Utente
Salve,
sono una donna di quasi 30 anni e soffro da 4 mesi di dolore pelvico a destra. All'inizio si pensava che fosse l'appendice o comunque un infiammazione del cieco ma adesso c'è anche il dubbio che i dolori vengono da un grande varicocele pelvico che ho a destra. Il varicocele è stato visto dal ginecologo tramite ecografia transvaginale con ecodoppler. Sono in lista per una laparoscopia per capire meglio appunto la causa di questo dolore. Il ginecologo mio ha detto che anche se non fosse il varicocele la causa adesso, sarebbe comunque da trattare visto la grandezza e il desiderio di un altro figlio (ho già due figli e un aborto terapeutico a 21 sett.). Lui mi scosiglia però di avere altri figli ma io vorrei tanto provarci ancora una volta anche se so che in queste condizioni è meglio di no. 3 mesi fa ho fatto una tac con mezzo di contrasto iodato ed è venuto fuori che sono allergica. Adesso il mio ginecologo ha detto che non posso fare la scleroembolizzazione e se il varicocele peggiora ancora devo togliere le ovaie e l'utero visto che la legatura delle vene non è efficace e non si pratica quasi più.
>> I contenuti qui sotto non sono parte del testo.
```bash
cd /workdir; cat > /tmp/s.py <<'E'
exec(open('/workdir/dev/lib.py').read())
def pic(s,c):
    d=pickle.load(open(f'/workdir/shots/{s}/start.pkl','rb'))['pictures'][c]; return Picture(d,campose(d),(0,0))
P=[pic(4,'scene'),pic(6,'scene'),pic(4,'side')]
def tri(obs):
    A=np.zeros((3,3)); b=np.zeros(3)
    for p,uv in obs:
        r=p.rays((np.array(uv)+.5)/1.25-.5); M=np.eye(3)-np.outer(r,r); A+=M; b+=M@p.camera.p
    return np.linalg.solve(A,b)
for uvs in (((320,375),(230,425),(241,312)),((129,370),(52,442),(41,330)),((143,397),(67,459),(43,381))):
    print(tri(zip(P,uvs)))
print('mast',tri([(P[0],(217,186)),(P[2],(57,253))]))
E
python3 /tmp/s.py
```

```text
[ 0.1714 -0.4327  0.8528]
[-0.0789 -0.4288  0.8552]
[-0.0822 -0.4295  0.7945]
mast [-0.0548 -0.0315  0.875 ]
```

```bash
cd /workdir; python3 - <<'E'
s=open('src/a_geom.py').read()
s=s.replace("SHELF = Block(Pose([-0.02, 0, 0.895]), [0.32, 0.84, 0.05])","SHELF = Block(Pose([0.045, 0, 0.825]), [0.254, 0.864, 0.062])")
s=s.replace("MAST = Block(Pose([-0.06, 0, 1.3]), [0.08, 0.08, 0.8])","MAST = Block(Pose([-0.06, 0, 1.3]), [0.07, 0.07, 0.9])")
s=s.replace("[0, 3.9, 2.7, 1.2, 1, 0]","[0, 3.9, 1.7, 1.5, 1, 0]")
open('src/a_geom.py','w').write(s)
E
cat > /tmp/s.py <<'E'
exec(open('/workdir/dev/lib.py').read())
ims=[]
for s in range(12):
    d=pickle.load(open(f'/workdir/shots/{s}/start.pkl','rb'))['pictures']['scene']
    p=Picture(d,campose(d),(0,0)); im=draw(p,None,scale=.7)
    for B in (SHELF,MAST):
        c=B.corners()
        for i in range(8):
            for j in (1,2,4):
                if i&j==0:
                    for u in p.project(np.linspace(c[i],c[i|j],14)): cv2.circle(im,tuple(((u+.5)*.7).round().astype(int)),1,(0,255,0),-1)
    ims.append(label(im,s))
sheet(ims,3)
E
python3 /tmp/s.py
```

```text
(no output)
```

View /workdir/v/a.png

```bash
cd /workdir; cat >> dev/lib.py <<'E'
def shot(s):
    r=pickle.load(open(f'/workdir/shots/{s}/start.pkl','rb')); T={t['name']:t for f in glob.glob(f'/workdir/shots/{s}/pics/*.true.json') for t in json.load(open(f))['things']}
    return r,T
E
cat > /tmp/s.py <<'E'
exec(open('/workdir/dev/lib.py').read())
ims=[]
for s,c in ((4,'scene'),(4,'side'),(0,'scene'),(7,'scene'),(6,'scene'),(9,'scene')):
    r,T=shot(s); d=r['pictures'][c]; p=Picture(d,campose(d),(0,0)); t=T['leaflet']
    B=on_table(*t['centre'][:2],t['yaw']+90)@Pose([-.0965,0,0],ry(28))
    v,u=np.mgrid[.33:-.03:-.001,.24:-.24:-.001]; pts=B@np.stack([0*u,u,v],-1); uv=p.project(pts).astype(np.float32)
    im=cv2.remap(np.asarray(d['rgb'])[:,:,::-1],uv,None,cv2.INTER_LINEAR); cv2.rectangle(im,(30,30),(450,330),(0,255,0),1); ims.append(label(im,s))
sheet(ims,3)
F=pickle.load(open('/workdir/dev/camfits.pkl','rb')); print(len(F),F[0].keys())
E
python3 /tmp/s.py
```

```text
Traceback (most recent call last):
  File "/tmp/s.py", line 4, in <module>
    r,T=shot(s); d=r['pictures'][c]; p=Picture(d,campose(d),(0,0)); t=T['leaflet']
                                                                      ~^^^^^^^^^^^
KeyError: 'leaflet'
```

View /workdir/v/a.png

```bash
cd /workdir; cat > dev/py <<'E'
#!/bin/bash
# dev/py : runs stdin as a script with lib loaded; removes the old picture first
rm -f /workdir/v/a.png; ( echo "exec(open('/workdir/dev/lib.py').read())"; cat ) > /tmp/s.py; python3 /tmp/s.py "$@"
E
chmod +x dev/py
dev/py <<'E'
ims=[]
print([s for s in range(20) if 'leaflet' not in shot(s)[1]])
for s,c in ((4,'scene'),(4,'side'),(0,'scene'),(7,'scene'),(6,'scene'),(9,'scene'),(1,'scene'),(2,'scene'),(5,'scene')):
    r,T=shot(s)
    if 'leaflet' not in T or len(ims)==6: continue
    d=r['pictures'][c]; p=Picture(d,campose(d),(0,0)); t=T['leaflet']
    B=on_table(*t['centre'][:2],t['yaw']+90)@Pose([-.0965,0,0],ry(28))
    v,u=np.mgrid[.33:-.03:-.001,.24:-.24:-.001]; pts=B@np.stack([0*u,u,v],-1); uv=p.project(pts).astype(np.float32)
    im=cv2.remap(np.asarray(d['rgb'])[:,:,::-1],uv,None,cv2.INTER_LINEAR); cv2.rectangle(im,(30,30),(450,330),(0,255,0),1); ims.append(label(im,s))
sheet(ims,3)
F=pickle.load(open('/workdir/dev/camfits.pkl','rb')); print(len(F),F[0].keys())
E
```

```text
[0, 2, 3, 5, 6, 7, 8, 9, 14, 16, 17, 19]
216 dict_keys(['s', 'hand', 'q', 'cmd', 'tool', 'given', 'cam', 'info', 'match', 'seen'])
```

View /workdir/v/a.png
Io non posso credere che l'unica soluzione per questo varicocele sia l'isterectomia e volevo chiedere se c'è qualcos'altro che posso fare. Perchè la legatura delle vene non va bene? Visto che presto farò una laparoscopia non posso fare anche direttamente la legatura? Poi volevo ancora sapere se veramente è meglio che non faccio più altri figli? Con un vricocele pelvico c'è il rischio di trombosi o embolia polmonare?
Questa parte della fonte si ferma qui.